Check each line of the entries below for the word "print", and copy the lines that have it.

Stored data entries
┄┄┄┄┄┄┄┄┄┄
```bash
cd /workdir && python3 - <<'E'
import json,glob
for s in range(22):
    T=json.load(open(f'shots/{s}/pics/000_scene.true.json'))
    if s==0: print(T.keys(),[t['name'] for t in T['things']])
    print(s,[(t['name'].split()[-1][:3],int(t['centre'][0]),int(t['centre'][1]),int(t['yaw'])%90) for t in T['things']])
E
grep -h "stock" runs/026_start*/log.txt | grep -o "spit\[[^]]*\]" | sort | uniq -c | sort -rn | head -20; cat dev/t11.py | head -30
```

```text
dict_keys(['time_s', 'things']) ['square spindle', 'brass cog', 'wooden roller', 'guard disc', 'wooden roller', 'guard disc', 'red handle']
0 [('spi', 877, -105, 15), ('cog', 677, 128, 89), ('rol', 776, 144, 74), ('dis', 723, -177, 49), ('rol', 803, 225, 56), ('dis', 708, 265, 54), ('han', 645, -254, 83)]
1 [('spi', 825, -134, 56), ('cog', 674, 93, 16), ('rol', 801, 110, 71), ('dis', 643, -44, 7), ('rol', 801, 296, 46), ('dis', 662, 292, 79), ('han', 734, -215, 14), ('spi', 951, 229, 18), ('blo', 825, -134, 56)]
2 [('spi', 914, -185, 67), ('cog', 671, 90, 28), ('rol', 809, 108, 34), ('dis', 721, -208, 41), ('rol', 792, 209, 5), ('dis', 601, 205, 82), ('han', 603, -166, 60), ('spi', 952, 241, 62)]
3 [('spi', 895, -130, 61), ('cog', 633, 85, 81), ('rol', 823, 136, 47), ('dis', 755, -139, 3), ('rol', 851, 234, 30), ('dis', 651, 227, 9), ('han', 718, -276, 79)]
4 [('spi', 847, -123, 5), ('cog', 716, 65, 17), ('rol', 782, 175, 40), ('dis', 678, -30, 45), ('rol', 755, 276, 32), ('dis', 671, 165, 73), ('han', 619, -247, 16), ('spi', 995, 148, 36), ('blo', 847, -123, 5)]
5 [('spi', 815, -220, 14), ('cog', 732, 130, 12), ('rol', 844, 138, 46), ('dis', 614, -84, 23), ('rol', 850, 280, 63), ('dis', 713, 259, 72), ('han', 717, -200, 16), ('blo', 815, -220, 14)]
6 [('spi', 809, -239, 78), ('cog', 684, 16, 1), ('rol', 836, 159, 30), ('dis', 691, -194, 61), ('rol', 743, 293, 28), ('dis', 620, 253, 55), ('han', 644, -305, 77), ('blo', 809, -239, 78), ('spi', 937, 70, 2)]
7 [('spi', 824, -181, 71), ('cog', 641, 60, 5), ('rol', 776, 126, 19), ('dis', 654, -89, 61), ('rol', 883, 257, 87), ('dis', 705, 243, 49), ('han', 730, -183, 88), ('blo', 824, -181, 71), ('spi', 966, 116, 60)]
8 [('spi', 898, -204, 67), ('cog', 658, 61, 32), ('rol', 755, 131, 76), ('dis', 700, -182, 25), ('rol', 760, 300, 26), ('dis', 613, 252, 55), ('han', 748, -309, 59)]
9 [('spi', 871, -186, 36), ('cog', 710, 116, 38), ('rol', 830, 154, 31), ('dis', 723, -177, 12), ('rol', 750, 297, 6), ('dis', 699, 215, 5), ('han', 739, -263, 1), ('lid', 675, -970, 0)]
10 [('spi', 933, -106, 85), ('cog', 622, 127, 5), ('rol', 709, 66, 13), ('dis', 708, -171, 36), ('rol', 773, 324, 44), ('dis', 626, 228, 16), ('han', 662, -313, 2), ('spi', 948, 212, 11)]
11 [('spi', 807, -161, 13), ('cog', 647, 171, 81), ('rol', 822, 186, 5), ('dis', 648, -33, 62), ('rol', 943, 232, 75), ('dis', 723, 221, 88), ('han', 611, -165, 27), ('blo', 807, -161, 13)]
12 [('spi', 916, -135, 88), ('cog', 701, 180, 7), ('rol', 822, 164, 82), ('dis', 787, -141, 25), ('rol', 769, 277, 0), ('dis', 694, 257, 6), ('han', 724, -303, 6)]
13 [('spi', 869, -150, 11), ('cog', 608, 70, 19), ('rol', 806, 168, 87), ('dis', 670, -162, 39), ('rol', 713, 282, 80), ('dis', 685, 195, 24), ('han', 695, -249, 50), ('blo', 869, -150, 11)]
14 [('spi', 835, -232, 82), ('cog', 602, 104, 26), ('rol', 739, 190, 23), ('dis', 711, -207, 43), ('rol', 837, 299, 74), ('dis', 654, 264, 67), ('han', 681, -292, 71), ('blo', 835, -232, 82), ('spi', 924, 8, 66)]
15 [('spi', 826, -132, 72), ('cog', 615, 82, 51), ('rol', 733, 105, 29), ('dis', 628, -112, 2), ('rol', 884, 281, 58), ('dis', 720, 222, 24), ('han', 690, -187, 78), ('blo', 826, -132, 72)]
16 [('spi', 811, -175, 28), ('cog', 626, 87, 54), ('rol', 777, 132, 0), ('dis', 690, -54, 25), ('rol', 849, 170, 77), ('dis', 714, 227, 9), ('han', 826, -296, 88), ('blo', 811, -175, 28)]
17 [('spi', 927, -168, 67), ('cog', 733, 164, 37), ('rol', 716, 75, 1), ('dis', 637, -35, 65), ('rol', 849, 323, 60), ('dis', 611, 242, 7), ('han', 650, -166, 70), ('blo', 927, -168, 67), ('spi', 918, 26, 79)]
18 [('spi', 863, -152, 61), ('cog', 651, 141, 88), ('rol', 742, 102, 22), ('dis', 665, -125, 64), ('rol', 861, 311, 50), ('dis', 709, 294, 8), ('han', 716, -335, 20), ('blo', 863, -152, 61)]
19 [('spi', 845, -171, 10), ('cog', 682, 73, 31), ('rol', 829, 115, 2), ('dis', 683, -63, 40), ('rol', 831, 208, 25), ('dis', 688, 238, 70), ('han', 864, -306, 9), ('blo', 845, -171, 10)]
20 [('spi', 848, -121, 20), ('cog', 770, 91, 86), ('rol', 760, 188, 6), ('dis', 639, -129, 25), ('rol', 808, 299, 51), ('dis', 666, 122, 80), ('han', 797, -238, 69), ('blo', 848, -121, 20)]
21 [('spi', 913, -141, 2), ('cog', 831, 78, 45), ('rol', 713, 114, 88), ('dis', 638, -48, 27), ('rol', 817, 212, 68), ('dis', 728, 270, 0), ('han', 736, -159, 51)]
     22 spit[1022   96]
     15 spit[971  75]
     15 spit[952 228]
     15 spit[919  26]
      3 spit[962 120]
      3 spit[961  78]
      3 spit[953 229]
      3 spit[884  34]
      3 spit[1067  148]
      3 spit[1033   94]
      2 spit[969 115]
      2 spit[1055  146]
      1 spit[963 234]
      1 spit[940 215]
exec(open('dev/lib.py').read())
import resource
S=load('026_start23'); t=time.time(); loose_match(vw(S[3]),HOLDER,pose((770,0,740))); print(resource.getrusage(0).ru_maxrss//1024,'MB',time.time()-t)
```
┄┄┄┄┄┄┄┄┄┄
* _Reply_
    if s==0: print(T.keys(),[t['name'] for t in T['things']])
    print(s,[(t['name'].split()[-1][:3],int(t['centre'][0]),int(t['centre'][1]),int(t['yaw'])%90) for t in T['things']])
S=load('026_start23'); t=time.time(); loose_match(vw(S[3]),HOLDER,pose((770,0,740))); print(resource.getrusage(0).ru_maxrss//1024,'MB',time.time()-t)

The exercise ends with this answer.